Nel 1991 Fadwa Tuqan, 74 anni, pubblica sul giornale israeliano Ittihad la poesia “I martiri dell’intifada”.
Hanno tracciato la rotta verso la vita
l’hanno intarsiata di corallo, di agata e di giovane forza
hanno innalzato i loro cuori
sui palmi di carbone, di brace e di pietra
E con questi hanno lapidato la bestia del cammino
Questo è il tempo di essere forti, sii forte
La loro voce è rimbombata alle orecchie del mondo
e il suo eco si è dispiegato fino ai confini del mondo
Questo è il tempo di essere forti
E loro sono diventati forti…
E sono morti in piedi
Illuminando il cammino
scintillanti come le stelle
baciando le labbra della vita.
Dal 1987, anno della prima intifada, Fadwa Tuqan, che era stata la poetessa del nostalgico amore e dell’elogio per i fratelli defunti, assunse una ferma e decisa posizione che la portò in prima linea contro le violenze subite dal suo popolo
Alla fine degli anni Ottanta Fadwa Tuqan è una poetessa conosciuta in tutto il mondo, anche per il suo stile
Fadwa, dopo il primo periodo in cui adottò uno stile classico secondo la qasida araba e influenzata dal fratello Ibrahim, noto poeta palestinese, si è cimentata in composizioni libere, subendo l’influenza della grande Nazik al-Malaika, madre del verso libero arabo: ne è testimonianza la raccolta Wagadtuha.

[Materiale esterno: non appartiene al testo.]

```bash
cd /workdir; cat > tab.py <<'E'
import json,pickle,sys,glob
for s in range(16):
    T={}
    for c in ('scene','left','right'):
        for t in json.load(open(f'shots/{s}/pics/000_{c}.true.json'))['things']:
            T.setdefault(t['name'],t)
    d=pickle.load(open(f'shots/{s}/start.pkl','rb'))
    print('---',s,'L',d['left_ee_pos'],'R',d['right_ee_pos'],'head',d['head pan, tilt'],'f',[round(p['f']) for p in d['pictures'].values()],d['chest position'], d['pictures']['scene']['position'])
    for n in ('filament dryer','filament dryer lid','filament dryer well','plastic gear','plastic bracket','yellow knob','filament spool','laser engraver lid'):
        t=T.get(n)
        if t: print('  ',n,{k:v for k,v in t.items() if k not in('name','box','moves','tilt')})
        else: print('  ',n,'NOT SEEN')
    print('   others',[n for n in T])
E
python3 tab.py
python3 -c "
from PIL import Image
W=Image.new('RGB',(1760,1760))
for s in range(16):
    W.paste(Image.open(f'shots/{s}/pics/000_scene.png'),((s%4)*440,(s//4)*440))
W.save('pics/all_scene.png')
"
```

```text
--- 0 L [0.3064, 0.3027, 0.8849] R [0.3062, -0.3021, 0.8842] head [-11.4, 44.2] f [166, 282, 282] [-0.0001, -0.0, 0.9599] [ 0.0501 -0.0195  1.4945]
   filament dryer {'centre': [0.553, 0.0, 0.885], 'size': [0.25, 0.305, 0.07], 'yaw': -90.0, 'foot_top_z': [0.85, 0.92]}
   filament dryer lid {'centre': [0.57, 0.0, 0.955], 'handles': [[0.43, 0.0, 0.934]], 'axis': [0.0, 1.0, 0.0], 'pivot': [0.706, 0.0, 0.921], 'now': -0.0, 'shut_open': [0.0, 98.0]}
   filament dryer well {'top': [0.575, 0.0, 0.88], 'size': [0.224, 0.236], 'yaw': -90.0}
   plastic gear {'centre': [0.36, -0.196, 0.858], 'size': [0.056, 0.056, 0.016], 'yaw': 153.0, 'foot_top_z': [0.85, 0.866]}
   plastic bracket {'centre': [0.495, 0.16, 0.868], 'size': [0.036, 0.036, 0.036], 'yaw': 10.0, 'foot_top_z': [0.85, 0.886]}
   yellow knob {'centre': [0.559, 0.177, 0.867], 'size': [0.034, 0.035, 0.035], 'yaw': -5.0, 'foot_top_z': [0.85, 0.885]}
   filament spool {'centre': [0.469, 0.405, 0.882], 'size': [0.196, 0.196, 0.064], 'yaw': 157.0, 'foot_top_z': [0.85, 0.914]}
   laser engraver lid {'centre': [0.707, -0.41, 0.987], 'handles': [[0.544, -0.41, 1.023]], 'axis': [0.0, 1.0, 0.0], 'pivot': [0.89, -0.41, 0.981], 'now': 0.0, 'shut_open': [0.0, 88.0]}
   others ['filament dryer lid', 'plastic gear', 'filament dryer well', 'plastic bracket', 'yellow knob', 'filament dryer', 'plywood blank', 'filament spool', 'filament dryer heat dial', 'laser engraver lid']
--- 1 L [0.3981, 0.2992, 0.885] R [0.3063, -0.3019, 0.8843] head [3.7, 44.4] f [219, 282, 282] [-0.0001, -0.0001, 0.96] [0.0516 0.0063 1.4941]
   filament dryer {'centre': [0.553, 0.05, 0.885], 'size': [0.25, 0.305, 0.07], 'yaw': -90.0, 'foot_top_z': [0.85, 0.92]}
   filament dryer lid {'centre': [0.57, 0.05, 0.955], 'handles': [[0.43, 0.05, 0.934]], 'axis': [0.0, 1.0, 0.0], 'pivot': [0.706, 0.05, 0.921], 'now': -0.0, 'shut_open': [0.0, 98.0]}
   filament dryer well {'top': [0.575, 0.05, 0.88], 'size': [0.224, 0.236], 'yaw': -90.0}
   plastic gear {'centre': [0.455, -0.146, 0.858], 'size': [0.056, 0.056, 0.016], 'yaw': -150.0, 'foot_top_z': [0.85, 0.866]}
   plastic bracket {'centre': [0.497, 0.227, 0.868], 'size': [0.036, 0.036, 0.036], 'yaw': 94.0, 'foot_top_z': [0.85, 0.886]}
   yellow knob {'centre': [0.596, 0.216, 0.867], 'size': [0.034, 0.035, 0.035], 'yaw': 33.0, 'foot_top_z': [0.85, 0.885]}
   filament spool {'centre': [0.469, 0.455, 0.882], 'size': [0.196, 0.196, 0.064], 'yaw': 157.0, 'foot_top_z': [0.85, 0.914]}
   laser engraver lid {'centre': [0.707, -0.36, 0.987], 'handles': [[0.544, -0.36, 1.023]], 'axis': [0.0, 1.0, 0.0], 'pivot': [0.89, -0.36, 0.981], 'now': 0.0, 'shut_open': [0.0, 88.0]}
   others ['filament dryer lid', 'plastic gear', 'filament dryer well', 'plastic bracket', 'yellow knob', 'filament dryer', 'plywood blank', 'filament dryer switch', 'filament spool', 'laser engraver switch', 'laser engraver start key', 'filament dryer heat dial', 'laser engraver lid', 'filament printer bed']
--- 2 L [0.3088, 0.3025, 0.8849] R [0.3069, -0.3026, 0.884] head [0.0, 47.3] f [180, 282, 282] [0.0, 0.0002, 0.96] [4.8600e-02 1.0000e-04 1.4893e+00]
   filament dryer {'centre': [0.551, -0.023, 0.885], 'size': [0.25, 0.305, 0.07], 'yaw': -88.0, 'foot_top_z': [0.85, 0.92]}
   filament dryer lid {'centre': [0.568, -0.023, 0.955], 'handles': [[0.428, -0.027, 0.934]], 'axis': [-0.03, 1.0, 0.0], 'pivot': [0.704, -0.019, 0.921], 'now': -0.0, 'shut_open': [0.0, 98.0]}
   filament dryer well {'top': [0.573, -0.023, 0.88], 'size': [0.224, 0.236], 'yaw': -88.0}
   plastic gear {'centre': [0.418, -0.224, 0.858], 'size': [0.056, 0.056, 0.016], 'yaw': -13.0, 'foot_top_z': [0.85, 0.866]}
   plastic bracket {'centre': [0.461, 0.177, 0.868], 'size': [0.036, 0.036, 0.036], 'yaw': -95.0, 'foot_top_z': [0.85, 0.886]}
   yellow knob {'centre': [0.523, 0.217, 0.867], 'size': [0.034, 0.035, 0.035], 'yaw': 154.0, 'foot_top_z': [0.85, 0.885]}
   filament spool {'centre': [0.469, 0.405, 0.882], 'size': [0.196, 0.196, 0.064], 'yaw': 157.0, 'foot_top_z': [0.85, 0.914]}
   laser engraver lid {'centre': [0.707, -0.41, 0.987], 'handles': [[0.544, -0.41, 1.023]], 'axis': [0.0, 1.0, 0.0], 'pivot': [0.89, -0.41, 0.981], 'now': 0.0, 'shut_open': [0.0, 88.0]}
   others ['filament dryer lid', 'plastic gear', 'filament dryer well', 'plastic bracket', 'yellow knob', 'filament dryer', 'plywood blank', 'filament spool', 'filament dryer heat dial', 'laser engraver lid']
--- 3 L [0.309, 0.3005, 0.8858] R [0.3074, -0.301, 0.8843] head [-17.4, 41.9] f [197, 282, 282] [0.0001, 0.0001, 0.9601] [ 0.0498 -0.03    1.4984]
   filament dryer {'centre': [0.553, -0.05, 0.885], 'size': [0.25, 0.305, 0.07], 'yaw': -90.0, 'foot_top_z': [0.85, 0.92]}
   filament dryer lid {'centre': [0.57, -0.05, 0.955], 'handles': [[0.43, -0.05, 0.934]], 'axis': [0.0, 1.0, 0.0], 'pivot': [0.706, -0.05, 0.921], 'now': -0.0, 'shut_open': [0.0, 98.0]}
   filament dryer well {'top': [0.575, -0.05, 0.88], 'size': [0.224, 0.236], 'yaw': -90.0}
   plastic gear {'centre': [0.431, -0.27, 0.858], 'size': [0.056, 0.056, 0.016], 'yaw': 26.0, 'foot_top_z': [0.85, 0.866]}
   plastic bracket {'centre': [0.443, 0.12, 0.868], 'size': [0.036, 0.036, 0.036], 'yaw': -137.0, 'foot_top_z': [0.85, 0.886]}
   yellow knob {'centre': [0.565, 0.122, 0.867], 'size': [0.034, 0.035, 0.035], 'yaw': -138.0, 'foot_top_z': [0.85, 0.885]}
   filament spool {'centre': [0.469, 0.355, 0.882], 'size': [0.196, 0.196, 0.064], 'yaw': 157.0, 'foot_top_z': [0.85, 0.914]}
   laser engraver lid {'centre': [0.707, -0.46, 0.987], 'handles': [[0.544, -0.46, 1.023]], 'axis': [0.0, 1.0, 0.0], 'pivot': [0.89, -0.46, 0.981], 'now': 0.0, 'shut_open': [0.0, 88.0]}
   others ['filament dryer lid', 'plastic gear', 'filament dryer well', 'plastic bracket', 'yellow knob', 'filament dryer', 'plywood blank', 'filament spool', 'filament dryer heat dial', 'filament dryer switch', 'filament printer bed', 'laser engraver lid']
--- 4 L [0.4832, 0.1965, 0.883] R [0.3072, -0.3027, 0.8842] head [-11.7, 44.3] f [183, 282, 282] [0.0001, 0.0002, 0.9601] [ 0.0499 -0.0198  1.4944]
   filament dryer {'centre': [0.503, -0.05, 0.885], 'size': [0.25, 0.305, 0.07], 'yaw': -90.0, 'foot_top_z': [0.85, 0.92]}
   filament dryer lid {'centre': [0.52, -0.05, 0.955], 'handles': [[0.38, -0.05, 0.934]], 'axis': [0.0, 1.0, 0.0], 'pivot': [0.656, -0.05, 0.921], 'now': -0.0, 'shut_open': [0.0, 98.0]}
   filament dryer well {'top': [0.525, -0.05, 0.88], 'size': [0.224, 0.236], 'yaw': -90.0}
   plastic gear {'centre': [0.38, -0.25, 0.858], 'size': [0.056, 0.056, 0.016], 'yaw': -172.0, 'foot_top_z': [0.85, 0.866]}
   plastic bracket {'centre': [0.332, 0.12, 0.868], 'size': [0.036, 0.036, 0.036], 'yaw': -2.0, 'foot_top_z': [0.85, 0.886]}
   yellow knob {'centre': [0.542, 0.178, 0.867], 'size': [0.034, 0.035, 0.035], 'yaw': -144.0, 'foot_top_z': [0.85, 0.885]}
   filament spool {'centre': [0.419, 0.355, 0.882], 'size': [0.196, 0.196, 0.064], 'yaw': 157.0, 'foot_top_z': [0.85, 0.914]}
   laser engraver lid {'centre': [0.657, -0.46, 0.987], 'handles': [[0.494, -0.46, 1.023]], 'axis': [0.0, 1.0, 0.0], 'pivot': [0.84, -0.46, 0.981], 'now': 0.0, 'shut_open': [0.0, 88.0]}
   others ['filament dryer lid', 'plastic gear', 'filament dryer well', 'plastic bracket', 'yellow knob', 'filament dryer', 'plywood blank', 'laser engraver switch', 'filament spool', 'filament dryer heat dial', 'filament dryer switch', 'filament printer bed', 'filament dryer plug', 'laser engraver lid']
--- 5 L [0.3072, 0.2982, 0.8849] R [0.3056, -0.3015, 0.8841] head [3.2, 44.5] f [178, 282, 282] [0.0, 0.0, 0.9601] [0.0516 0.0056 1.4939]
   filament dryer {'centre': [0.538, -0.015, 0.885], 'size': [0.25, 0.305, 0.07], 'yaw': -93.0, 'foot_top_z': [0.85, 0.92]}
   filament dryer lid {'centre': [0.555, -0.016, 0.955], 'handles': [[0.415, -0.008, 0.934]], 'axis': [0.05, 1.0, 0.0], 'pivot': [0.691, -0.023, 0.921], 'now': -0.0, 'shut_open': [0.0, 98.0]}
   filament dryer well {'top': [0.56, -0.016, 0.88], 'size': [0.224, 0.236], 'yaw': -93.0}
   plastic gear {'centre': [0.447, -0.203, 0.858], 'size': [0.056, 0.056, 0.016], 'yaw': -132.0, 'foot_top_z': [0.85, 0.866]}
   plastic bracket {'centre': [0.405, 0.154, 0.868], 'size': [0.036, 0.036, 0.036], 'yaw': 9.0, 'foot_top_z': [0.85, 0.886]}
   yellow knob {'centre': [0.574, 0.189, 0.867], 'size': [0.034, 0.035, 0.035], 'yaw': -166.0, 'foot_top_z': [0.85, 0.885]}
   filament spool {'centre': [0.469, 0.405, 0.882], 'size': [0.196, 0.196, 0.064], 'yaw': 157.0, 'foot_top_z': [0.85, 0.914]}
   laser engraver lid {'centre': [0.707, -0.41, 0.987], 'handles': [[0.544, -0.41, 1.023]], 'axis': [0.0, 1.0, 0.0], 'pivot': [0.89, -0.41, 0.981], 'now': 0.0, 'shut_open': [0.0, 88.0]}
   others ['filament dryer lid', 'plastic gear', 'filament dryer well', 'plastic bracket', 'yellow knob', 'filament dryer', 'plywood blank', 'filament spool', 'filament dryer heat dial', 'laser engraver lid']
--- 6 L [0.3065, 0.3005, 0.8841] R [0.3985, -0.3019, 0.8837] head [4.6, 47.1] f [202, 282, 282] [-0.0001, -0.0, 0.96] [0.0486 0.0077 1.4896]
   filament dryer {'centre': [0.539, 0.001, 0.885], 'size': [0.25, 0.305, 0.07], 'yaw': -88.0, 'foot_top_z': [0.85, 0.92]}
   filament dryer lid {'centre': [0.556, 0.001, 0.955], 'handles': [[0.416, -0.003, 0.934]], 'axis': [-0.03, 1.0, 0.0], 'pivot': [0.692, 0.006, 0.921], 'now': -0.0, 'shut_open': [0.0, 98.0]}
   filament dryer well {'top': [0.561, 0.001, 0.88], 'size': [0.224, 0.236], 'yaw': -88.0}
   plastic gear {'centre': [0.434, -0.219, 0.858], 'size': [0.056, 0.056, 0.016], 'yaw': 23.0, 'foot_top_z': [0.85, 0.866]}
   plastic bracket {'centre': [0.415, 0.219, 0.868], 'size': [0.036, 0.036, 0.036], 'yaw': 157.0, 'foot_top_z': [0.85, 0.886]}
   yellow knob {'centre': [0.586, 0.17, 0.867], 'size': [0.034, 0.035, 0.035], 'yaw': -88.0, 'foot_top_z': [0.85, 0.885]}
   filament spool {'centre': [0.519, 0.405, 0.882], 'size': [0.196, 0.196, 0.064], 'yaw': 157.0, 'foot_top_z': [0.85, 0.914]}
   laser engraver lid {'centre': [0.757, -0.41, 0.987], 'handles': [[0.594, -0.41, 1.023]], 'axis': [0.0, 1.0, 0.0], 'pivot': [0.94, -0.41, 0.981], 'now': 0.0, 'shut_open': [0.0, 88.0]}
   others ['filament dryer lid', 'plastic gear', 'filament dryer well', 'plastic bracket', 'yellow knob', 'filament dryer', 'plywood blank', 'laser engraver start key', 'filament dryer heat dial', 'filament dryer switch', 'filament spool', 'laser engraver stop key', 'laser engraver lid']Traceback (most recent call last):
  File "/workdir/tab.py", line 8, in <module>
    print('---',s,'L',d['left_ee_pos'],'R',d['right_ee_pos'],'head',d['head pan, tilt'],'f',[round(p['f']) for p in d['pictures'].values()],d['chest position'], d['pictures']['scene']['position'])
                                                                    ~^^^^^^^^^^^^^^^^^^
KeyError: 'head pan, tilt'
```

Fadwa come altri poeti liberi, rivendica una più ampia libertà del verso, sacrificando il “piacere” dell’ascoltatore ma forse non del lettore all’immediatezza e all’efficacia del messaggio poetico.
In conclusione, la Tuqan è un simbolo ed un riferimento letterario per la Palestina e più in generale per il mondo arabo, con particolare riferimento all’universo femminile.
La sua vita è stata un viaggio tortuoso e doloroso, come lei stessa ha raccontato nella autobiografia, A montanious journey.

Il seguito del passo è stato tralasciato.